No mês de maio, as chuvas que eram comuns no início do ano já haviam cessado. Por isso, apesar do cansaço, Teresa foi a caminho do rio, sentou-se no único banco que existia naquele local cercado por árvores e deixou sua bolsa rolar para a grama.

Eram seis horas da tarde e carros passavam em grande fluxo pelas ruas, mas naquele local tudo parecia tão afastado, mesmo fazendo parte da cidade. Era como uma floresta secreta, mas que todos os que conheciam bem a região sabiam que existia.
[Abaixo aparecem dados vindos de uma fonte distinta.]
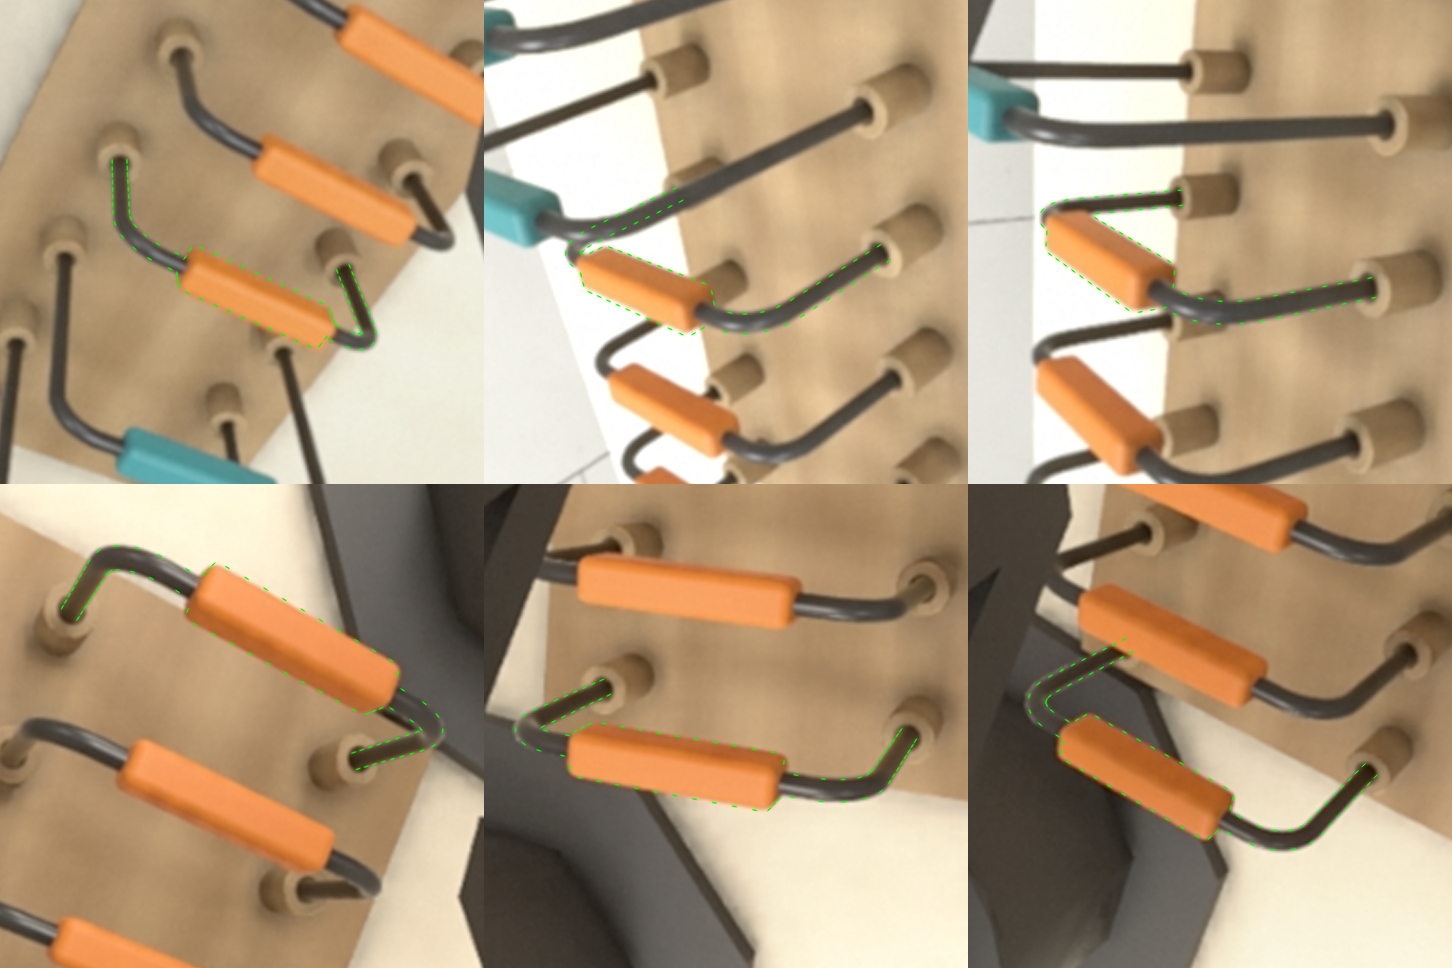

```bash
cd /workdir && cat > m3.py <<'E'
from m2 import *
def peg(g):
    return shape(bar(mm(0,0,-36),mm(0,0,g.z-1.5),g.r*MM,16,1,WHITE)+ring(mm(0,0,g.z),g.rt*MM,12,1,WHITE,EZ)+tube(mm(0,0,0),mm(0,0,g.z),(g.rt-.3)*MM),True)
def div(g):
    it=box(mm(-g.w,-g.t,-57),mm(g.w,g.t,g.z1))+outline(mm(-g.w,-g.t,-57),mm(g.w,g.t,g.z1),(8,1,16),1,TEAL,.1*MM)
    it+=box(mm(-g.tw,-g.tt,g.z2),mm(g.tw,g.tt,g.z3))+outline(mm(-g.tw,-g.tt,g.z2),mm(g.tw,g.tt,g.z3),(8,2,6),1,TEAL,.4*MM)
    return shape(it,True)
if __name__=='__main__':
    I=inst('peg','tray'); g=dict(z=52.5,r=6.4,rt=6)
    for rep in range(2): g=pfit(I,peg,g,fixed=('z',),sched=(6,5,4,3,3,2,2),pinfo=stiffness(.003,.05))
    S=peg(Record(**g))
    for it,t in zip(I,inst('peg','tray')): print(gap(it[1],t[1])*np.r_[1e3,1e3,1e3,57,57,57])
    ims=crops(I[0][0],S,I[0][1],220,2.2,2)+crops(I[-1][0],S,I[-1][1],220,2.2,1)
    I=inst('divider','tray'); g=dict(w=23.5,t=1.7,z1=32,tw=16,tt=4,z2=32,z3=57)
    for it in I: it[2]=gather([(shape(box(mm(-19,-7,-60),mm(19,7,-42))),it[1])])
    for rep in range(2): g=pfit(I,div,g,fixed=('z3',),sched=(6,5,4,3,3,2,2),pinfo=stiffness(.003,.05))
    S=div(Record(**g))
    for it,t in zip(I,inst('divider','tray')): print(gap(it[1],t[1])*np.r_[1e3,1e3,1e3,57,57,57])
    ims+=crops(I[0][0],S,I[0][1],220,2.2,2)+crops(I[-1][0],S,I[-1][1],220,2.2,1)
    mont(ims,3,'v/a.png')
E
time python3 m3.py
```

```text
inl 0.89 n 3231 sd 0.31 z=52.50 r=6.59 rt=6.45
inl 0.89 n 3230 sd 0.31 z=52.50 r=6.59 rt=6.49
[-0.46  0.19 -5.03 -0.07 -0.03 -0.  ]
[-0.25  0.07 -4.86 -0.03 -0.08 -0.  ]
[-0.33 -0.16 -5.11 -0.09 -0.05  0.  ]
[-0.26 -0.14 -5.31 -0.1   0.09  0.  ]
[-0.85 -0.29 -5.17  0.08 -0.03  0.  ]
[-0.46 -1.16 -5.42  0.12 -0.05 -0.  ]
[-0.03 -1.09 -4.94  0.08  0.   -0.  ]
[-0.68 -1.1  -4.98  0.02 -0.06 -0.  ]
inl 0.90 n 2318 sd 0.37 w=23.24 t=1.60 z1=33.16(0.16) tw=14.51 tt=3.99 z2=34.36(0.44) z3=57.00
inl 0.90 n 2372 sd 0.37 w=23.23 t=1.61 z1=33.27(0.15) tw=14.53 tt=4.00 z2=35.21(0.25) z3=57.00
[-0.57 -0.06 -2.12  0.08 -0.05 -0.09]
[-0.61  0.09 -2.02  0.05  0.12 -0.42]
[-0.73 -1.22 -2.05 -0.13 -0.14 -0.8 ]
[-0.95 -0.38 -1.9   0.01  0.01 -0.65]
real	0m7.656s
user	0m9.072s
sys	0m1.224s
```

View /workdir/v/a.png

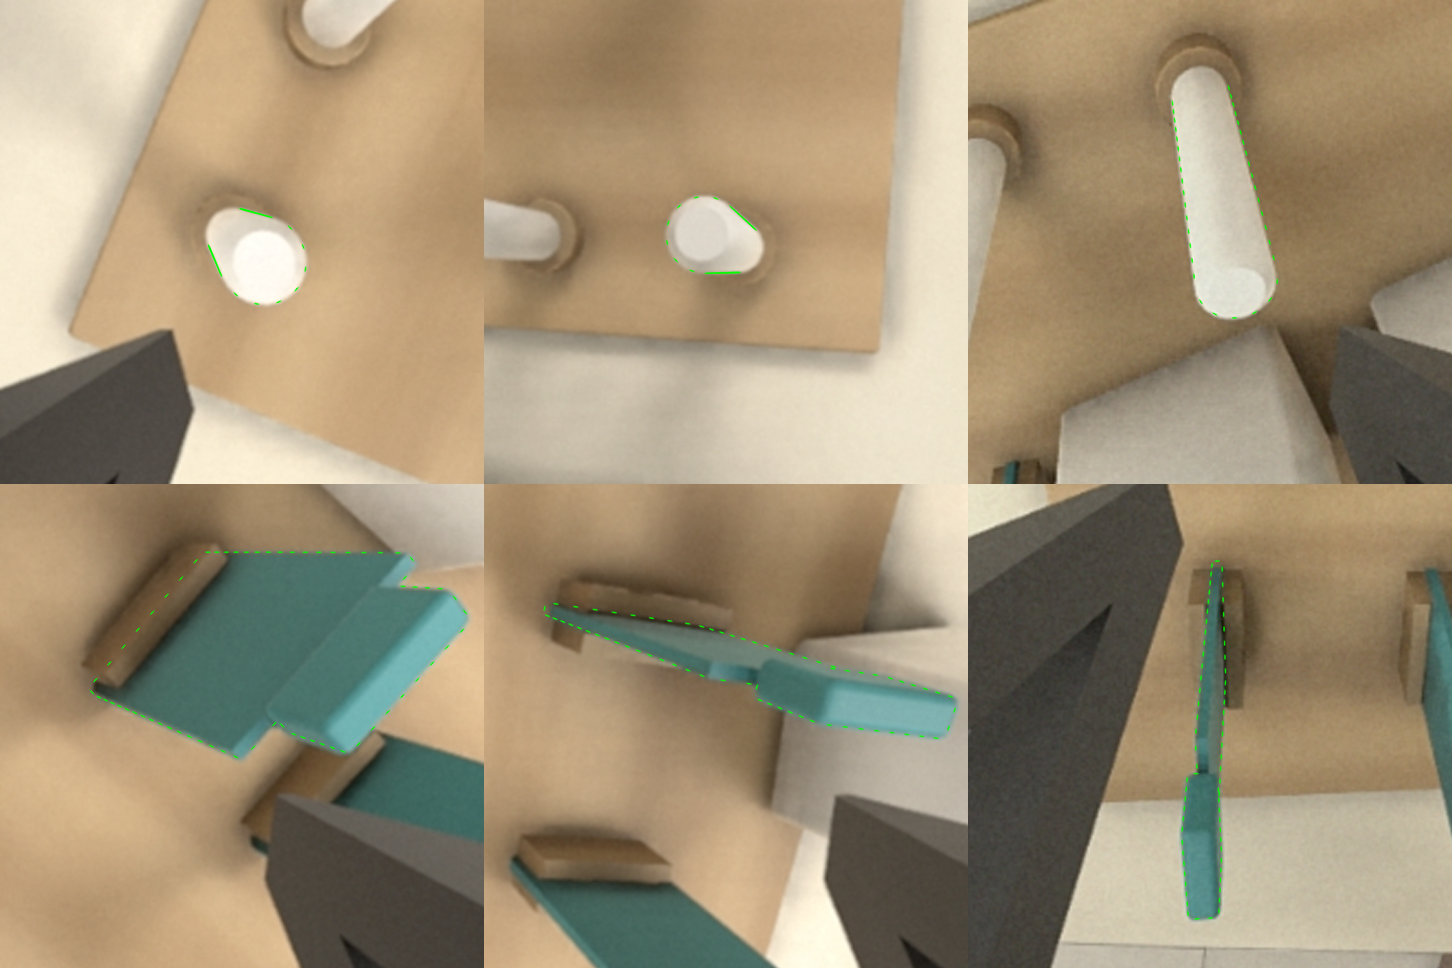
Teresa gostava do silêncio. Olhando para toda aquela água, sentia-se pequena e se emocionava, como costumava acontecer quando sua vida estava começando e as sensações eram novas, sendo necessário que ela as desvendasse. Enquanto isso, o sol desaparecia no horizonte, mas ela nem chegou a notar como, de súbito, o azul-celeste se tornou marinho e o breu tomou conta do local. Levantou-se e caminhou para a borda da água.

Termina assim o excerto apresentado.